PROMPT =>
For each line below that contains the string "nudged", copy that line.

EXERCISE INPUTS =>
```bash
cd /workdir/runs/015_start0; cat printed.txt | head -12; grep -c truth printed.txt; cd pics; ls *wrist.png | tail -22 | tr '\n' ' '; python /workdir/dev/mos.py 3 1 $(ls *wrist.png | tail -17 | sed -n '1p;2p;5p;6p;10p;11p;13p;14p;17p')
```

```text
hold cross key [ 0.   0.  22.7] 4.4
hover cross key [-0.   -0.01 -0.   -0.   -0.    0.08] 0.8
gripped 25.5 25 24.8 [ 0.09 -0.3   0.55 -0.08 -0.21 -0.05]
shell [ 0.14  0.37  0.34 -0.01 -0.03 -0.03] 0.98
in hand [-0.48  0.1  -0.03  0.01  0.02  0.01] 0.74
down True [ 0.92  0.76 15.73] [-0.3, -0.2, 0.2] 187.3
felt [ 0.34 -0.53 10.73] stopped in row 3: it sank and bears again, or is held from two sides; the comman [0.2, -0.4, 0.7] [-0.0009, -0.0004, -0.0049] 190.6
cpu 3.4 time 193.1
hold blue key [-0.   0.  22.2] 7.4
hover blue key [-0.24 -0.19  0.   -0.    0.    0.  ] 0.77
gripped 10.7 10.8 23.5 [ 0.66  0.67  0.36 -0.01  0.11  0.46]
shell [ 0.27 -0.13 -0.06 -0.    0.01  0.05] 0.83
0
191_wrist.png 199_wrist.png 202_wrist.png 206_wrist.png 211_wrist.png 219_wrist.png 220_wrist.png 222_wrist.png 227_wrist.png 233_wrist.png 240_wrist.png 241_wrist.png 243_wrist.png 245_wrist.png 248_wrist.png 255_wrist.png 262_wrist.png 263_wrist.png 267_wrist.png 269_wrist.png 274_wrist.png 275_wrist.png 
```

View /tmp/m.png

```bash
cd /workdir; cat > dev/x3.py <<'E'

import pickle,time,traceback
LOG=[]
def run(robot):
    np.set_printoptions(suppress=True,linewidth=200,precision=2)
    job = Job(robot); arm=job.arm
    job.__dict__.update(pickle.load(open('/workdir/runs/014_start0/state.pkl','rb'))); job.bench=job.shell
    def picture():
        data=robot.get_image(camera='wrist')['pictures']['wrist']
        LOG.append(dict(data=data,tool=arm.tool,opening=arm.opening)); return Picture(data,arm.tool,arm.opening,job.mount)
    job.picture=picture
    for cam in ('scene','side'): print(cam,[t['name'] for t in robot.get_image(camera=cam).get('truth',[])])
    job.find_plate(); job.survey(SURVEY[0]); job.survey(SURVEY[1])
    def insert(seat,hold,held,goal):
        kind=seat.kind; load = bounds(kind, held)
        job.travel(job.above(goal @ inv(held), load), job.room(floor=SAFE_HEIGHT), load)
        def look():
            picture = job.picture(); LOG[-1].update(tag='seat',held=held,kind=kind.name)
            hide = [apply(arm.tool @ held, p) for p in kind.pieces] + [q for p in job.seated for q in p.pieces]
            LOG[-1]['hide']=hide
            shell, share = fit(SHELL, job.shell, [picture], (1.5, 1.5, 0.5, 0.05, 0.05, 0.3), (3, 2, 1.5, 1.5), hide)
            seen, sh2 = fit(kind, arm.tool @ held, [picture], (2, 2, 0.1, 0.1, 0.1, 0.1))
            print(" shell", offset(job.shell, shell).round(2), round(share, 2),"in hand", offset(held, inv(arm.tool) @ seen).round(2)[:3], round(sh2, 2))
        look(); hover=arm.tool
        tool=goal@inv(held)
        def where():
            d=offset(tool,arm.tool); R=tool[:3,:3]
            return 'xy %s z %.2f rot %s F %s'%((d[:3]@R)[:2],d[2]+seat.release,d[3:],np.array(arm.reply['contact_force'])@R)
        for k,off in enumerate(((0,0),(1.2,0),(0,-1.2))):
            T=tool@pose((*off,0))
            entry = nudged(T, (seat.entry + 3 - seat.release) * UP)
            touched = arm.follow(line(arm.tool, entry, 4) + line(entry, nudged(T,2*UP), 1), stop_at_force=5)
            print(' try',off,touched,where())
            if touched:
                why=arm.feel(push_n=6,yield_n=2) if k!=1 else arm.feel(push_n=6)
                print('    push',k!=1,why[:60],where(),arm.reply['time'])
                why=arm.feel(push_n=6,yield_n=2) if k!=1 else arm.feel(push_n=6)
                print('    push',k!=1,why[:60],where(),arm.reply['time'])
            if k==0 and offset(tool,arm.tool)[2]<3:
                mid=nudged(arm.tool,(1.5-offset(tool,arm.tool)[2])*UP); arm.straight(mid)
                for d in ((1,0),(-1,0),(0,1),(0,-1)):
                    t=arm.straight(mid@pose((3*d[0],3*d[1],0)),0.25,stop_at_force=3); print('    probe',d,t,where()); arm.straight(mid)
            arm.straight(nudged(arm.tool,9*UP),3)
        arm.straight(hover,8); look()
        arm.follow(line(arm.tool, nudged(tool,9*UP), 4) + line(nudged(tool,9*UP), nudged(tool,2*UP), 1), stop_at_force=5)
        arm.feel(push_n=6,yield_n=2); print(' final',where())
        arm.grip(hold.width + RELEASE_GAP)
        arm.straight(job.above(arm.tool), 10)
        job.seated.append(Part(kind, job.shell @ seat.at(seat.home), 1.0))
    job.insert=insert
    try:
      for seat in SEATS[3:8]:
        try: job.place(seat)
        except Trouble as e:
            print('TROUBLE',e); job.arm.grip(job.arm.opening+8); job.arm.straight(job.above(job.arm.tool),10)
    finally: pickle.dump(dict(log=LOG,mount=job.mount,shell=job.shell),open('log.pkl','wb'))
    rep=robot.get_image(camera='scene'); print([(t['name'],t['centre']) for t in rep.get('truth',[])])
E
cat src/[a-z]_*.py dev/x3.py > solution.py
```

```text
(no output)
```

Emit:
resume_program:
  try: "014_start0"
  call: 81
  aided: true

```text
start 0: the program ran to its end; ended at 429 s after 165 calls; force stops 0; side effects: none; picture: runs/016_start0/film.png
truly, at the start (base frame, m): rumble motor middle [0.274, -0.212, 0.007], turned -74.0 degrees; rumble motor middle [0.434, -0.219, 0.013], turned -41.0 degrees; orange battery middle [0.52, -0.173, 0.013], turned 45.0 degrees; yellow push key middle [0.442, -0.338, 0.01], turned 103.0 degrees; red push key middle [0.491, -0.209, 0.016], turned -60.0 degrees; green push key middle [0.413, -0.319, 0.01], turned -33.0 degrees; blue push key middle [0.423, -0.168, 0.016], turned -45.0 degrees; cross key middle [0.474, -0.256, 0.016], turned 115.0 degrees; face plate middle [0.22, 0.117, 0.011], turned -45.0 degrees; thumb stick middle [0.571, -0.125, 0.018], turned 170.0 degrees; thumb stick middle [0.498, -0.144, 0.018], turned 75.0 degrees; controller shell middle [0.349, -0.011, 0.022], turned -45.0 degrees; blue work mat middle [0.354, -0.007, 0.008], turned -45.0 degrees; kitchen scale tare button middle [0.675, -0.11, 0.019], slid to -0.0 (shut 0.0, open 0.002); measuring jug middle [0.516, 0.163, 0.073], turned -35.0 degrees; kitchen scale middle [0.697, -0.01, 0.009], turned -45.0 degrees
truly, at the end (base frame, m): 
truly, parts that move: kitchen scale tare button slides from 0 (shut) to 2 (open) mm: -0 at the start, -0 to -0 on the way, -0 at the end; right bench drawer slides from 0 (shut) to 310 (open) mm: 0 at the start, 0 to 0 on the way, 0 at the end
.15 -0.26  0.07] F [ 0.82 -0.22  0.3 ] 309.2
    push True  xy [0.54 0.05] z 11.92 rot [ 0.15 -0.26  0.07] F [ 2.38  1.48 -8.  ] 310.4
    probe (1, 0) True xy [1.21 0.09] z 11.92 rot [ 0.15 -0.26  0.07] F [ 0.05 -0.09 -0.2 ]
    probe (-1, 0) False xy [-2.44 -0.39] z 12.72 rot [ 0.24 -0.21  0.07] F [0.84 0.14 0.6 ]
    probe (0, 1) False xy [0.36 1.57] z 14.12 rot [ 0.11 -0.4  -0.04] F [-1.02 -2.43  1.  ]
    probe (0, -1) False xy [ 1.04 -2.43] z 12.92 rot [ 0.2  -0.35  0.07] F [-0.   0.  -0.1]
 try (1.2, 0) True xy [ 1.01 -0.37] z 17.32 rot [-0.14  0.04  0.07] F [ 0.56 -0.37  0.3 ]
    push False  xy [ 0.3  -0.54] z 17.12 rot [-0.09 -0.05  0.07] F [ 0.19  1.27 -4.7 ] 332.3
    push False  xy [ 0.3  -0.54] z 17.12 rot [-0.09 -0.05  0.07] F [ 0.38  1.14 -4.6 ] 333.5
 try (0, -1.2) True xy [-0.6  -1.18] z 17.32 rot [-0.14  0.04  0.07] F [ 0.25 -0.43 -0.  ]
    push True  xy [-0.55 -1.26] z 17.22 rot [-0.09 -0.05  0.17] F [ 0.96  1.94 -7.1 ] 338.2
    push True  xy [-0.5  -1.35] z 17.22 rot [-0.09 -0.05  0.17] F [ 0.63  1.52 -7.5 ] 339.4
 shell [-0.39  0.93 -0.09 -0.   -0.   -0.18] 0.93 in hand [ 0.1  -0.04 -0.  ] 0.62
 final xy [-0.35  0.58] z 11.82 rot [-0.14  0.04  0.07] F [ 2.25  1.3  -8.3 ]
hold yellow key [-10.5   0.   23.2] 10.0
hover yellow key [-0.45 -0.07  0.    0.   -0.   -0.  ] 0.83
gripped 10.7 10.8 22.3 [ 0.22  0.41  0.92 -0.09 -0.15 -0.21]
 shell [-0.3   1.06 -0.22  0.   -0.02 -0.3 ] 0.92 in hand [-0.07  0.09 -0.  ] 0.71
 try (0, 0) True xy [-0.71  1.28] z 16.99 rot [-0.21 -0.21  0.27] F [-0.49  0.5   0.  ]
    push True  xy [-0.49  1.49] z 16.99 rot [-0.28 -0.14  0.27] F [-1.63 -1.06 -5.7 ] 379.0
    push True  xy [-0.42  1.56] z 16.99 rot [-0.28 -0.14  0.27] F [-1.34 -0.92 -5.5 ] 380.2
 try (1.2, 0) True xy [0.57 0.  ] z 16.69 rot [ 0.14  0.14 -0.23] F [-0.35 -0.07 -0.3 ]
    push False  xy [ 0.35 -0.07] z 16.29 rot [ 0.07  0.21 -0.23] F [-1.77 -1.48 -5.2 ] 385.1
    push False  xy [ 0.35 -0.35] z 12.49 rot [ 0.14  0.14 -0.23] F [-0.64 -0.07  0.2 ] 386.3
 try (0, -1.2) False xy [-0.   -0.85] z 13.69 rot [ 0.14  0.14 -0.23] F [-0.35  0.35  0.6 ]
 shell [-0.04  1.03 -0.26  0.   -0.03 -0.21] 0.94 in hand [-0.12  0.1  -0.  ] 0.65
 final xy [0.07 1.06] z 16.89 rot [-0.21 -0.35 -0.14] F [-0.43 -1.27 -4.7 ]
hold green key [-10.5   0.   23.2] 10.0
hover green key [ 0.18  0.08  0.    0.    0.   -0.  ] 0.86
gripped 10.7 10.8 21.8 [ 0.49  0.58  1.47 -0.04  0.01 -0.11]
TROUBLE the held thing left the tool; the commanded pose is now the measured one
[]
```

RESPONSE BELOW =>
            entry = nudged(T, (seat.entry + 3 - seat.release) * UP)
            touched = arm.follow(line(arm.tool, entry, 4) + line(entry, nudged(T,2*UP), 1), stop_at_force=5)
                mid=nudged(arm.tool,(1.5-offset(tool,arm.tool)[2])*UP); arm.straight(mid)
            arm.straight(nudged(arm.tool,9*UP),3)
        arm.follow(line(arm.tool, nudged(tool,9*UP), 4) + line(nudged(tool,9*UP), nudged(tool,2*UP), 1), stop_at_force=5)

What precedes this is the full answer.